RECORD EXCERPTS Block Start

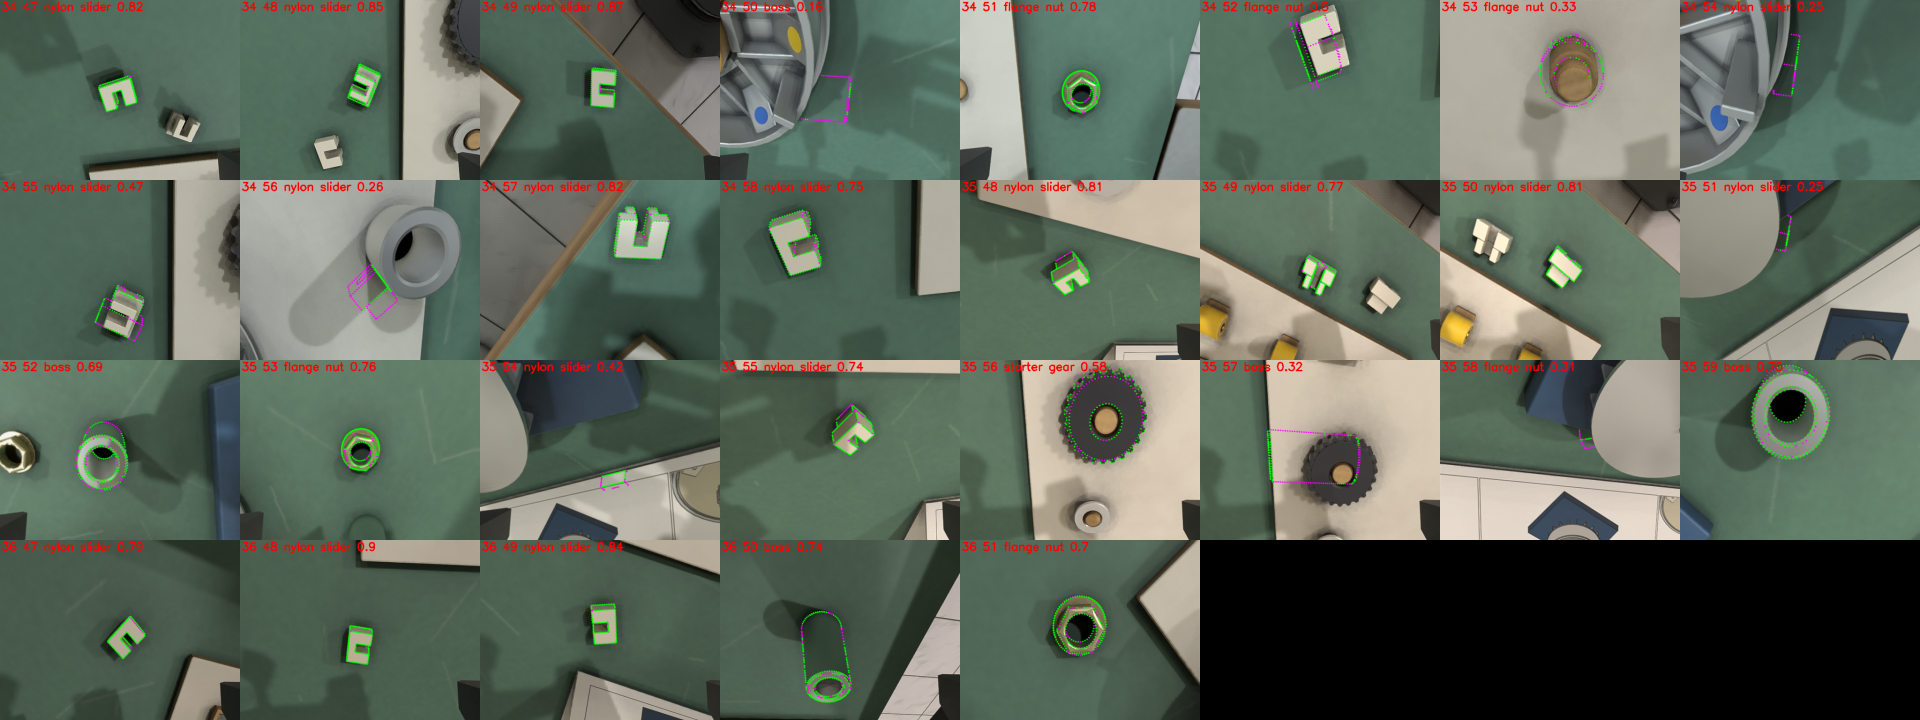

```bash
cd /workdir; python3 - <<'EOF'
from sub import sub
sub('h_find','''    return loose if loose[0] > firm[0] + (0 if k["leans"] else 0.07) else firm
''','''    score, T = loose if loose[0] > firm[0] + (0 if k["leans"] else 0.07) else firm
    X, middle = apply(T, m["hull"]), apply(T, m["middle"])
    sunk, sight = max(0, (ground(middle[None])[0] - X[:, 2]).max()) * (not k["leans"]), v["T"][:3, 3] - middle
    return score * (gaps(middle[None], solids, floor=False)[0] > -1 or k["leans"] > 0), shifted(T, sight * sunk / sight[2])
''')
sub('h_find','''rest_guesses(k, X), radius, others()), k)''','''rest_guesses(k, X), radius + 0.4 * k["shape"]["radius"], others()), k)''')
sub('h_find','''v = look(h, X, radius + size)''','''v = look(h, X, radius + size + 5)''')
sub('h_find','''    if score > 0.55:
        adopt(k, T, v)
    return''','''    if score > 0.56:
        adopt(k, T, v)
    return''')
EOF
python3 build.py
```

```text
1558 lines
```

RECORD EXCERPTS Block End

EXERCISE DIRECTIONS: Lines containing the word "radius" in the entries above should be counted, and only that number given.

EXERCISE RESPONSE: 2